In Tuesday’s budget — his first as minister of finance — Falcon also delivered an austere spending plan that places a hard three-year cap on many government ministries.
“It exacts a discipline on government that is, I think, proportional to the kind of international economic environment we find ourselves in,” said Falcon.
He said he has allowed some spending increases in areas such as health, education, justice and social development, but limited the growth in overall spending to about two per cent per year.
He took an especially hard line on the justice system, where he allowed an extra $237 million over three years, but set aside no money specifically for recommendations from a review being done into the system.
“I think it’s time we have to say the system needs to change and I respect the fact that there is judicial independence, but the judges cannot hide behind that shield and say we have no requirement to try to do things better,” Falcon said.
The Liberals also intend to extract $497 million from the Insurance Corp. of B.C.’s capital reserves over the next three years, dedicating the money to general program spending.
The government made a similar move in 2010, announcing at that time a plan to take $778 million over three years between 2010 and 2012. The capital reserves come from the optional side of ICBC’s business.
The budget comes as Falcon wrestles to eliminate what would have been a $706 million deficit in 2013-14 had the government done nothing.
It also comes as the province moves to transition from the harmonized sales tax back to the PST – a change that has helped push the deficit for the 2011-12 fiscal year to $2.5 billion from an initial projection of $925 million.
Falcon is now projecting a $154-million surplus for the 2013-14 fiscal year.
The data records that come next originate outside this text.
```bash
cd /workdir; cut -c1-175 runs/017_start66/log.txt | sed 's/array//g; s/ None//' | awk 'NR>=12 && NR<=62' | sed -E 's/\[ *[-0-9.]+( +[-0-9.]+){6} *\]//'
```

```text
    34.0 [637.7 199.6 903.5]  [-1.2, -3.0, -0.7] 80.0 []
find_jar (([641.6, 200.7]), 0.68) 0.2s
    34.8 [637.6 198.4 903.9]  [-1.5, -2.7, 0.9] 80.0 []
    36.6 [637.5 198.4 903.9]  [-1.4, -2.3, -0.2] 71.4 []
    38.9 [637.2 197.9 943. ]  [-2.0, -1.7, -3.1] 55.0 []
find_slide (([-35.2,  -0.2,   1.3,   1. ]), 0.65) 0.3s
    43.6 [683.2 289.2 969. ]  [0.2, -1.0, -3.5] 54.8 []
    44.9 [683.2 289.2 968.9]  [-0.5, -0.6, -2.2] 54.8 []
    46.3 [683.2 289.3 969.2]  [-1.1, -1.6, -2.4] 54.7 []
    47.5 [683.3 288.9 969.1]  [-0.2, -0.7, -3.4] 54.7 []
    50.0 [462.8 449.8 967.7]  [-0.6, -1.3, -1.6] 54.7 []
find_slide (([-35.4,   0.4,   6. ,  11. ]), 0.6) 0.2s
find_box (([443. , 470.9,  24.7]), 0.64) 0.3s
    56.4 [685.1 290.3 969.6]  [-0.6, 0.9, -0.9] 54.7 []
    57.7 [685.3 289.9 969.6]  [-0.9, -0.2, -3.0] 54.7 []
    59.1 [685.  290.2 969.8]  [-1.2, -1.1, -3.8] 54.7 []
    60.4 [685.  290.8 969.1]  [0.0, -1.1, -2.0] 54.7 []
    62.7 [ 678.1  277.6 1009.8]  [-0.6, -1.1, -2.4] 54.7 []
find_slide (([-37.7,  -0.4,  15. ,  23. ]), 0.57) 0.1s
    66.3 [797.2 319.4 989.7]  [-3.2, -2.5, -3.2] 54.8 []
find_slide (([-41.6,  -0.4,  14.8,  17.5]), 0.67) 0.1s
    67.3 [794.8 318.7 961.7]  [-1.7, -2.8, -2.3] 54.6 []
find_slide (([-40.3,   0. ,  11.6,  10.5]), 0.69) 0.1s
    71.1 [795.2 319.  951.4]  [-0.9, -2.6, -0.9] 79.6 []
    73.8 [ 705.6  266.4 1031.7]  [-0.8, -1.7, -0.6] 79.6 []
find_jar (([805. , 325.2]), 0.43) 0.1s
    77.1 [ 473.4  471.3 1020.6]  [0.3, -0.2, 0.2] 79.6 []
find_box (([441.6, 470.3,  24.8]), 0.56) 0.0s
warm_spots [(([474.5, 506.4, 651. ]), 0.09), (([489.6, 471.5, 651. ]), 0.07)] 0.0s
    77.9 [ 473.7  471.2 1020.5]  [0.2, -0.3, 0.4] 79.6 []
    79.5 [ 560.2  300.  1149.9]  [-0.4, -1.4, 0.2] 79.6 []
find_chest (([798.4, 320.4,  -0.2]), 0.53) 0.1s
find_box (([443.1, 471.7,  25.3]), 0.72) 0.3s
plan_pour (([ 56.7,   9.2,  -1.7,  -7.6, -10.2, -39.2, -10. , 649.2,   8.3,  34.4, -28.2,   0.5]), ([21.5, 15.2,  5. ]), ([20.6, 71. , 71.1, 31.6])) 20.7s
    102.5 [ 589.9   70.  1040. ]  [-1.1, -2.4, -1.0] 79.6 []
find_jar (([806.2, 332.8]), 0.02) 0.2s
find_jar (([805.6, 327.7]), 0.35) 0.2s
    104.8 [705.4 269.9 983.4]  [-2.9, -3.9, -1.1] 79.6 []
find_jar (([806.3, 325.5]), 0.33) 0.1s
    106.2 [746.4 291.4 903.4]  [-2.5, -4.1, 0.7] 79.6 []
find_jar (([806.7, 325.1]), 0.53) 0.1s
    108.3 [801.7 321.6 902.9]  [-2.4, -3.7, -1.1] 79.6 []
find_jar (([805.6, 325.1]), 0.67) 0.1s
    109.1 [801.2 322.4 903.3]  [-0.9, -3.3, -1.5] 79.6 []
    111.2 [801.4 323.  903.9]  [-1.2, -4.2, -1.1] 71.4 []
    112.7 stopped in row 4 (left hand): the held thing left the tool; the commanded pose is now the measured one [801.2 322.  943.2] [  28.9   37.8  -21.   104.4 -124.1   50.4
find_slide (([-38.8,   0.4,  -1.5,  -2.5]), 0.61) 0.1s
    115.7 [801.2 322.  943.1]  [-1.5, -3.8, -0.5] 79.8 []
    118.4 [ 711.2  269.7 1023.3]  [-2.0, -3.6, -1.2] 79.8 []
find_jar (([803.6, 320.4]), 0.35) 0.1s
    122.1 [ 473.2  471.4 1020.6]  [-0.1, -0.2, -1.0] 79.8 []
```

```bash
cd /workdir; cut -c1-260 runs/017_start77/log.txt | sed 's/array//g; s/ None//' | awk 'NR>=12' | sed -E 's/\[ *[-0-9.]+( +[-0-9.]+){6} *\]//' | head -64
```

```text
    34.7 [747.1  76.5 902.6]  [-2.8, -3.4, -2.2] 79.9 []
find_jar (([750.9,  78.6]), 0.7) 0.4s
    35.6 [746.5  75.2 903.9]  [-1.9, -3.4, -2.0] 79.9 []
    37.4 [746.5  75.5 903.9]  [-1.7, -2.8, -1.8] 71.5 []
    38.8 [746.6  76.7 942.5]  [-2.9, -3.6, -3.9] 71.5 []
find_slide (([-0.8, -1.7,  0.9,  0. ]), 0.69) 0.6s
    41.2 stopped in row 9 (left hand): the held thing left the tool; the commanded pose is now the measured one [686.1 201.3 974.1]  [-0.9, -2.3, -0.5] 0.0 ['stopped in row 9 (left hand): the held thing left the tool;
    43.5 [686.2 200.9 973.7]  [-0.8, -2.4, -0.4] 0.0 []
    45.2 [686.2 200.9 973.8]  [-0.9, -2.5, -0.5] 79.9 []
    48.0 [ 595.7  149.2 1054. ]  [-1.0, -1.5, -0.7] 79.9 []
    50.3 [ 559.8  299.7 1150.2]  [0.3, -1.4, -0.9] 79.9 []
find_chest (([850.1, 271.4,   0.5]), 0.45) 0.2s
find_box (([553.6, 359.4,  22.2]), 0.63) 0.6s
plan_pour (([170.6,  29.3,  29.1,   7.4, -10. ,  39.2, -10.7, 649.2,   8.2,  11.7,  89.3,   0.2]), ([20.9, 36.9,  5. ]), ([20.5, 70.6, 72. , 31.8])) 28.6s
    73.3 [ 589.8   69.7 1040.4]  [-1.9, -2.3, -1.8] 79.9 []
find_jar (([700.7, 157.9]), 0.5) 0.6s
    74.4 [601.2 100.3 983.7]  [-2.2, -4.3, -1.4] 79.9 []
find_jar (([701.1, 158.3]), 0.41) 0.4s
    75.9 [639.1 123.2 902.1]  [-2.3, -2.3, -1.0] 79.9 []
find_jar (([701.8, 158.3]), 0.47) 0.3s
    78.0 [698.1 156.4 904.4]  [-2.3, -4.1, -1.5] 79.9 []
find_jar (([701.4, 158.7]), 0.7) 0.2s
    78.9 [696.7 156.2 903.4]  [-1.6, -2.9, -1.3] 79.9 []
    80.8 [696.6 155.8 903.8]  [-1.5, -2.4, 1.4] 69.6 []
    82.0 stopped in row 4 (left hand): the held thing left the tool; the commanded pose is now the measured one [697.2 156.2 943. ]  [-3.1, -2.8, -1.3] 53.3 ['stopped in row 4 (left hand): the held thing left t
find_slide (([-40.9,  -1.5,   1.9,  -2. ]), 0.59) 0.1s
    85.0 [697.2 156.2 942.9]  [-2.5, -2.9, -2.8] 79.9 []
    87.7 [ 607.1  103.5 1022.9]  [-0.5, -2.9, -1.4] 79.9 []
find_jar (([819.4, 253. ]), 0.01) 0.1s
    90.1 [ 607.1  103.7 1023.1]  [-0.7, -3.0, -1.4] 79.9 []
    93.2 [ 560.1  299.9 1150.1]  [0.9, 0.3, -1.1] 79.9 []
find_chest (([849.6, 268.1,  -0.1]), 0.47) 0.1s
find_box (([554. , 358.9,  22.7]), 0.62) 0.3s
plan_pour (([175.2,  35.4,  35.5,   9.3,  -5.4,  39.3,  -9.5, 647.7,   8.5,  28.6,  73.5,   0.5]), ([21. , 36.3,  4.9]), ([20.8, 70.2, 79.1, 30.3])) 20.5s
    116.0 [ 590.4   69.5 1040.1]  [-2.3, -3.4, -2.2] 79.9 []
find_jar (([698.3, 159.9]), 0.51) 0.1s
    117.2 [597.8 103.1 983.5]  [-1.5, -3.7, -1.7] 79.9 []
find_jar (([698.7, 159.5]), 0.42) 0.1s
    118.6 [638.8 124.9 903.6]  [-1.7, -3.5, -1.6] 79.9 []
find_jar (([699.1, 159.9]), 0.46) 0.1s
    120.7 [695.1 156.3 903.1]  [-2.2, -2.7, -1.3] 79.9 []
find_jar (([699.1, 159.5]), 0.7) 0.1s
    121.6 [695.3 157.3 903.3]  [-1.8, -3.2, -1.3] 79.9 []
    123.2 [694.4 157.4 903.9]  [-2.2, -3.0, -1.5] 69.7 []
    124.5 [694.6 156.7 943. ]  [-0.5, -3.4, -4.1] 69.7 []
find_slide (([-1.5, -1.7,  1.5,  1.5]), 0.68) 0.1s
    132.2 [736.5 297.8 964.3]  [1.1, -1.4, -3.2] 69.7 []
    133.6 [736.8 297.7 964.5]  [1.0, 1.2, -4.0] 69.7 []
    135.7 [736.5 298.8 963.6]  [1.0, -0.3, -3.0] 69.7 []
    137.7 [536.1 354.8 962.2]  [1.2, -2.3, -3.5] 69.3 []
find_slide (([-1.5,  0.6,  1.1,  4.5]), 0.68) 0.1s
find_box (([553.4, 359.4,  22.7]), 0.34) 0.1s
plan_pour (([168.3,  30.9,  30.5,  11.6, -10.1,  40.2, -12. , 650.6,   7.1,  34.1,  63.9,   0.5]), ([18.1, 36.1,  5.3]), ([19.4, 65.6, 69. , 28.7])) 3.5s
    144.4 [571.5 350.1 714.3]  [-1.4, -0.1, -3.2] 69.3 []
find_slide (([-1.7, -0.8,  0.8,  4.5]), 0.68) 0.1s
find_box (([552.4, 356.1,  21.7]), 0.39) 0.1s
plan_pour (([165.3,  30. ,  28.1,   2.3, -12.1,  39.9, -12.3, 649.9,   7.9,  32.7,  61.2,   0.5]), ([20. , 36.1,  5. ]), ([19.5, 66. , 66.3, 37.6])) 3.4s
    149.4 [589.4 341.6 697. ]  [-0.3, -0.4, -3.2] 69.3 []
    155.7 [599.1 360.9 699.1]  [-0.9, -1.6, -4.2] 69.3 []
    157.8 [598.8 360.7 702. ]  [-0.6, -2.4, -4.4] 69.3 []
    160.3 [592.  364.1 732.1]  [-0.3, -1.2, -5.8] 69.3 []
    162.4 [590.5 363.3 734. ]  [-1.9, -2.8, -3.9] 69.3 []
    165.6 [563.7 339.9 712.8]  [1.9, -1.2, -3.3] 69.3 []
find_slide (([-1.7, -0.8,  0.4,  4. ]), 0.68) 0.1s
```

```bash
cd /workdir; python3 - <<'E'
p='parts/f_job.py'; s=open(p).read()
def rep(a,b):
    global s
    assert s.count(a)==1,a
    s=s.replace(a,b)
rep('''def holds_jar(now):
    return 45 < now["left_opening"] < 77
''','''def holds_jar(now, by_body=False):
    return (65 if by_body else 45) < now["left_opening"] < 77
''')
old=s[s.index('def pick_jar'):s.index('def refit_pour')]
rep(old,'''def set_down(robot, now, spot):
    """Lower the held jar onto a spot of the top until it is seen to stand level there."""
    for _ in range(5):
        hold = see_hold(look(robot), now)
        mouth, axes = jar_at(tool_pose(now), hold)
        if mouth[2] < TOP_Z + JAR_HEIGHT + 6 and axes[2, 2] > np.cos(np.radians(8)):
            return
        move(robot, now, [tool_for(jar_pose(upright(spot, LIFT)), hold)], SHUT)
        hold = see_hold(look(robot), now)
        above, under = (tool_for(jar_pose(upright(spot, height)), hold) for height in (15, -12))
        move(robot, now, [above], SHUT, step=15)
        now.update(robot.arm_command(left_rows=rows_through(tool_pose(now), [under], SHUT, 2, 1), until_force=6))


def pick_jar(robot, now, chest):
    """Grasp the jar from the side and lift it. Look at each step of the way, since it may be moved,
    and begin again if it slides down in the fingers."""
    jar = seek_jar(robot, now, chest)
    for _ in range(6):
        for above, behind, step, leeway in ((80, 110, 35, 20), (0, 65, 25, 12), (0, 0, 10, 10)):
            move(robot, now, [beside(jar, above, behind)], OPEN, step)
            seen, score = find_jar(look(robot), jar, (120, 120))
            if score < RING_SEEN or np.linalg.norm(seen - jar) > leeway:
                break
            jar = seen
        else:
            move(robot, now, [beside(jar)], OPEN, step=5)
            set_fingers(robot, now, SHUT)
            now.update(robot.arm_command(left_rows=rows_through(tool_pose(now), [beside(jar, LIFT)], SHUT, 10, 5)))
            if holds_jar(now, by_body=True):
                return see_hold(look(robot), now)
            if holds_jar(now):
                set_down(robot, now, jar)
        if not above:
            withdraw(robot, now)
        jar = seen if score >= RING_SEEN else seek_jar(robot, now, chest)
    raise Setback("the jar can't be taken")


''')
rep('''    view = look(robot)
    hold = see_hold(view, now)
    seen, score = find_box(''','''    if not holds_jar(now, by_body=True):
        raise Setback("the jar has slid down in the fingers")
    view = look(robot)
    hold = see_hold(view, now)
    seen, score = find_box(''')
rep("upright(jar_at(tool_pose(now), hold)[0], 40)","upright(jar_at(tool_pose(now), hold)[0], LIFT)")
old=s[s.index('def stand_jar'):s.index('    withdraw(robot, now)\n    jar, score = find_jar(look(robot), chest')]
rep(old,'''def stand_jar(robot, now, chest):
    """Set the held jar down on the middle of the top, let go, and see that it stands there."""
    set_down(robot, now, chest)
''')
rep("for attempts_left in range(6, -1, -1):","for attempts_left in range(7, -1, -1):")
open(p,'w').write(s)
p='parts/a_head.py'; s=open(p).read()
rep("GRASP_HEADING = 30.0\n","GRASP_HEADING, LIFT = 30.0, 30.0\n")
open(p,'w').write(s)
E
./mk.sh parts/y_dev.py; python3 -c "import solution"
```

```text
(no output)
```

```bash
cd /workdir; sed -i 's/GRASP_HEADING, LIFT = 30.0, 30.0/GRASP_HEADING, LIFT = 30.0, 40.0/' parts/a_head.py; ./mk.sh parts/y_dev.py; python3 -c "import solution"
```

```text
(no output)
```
In 2014-15, he is projecting a surplus of $250 million.
New Democratic Party finance critic Bruce Ralston called the budget’s targets “unrealistic” and set on a political timetable of two coming byelections and the 2013 election. “They offer nothing in the way of hope or opportunity for those young people who want to get training for the jobs of the future,” he said, pointing to reductions for advanced education.
One of the sharpest denunciations came from Mary Ellen Turpel-Lafond, B.C.’s representative for children and youth, who called the measures “callous” and a “U-turn from [Premier Christy Clark’s] families first agenda.”
“It’s fine to have a harsh economic strategy, but at least soften it out by some compassionate approach toward people who are suffering through a deep recession,” she said, adding she would like to have seen supports for vulnerable kids and families in areas like education and income assistance.
B.C. Teachers’ Federation president Susan Lambert called the budget “a fiscal failure of gargantuan proportions.”
She said her union has calculated it would cost about $137 million in the coming year just to keep the education system up with inflation.
“If you take the $30 million the finance minister has allowed for public education, that means a $100-million cut to public education next year,” she said, predicting bigger classes and school closures.
But John Winter of the B.C. Chamber of Commerce called the budget “very responsible” and the B.C. Business Council’s Jock Finlayson said: “It rests on very credible economic assumptions. It moves the province back into a balanced budget position, which is what we wanted to see.”
Phil Hochstein of the Independent Contractors and Businesses Association called the budget a “defining moment for the premier and the government.”
“She took the side of taxpayers and imposed a fiscal discipline on all government agencies and I think you’ve got to do that,” he said.
In other measures, the carbon tax will rise in July to 7.67 cents per litre from 6.39 cents and MSP premiums will increase by four per cent beginning in 2013, which Falcon said will cost a family of three or more about $60 per year.